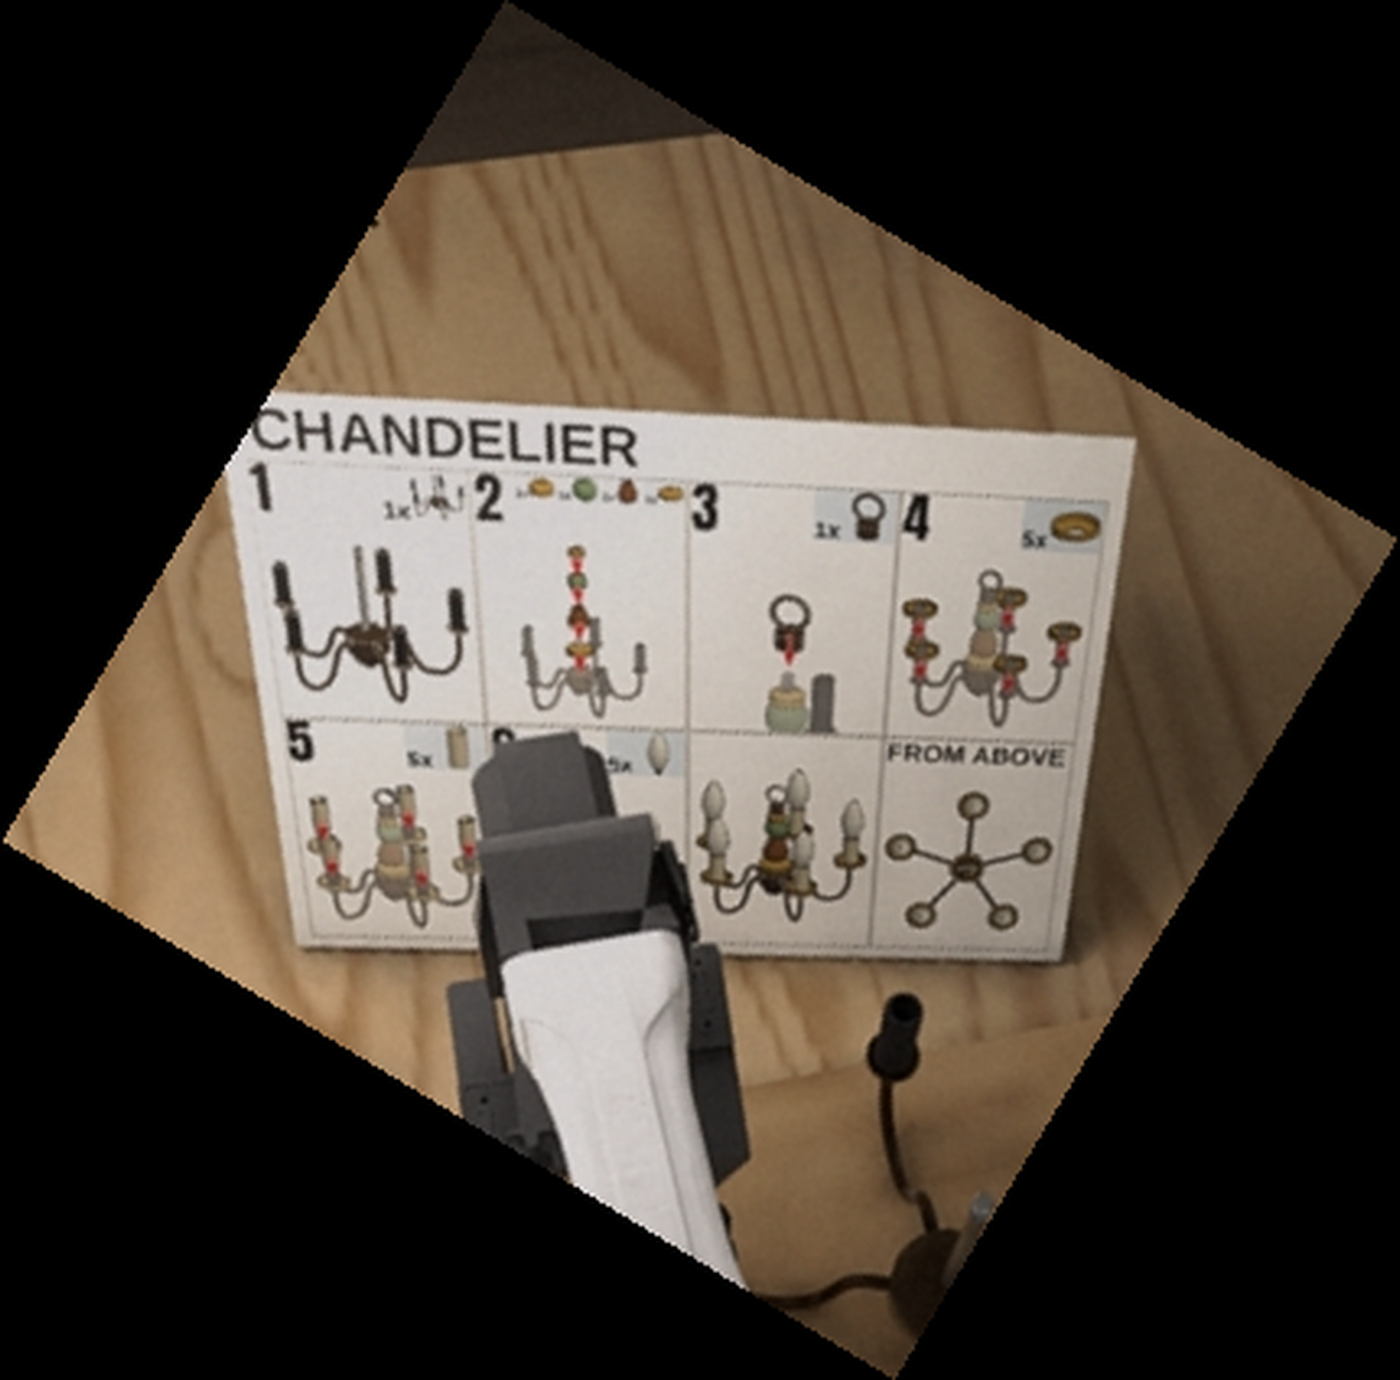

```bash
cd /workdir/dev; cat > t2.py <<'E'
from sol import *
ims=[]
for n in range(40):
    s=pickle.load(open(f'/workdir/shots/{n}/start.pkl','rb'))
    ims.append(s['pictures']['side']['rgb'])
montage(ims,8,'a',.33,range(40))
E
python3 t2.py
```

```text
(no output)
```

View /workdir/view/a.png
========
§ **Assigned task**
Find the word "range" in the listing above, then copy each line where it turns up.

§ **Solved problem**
for n in range(40):
montage(ims,8,'a',.33,range(40))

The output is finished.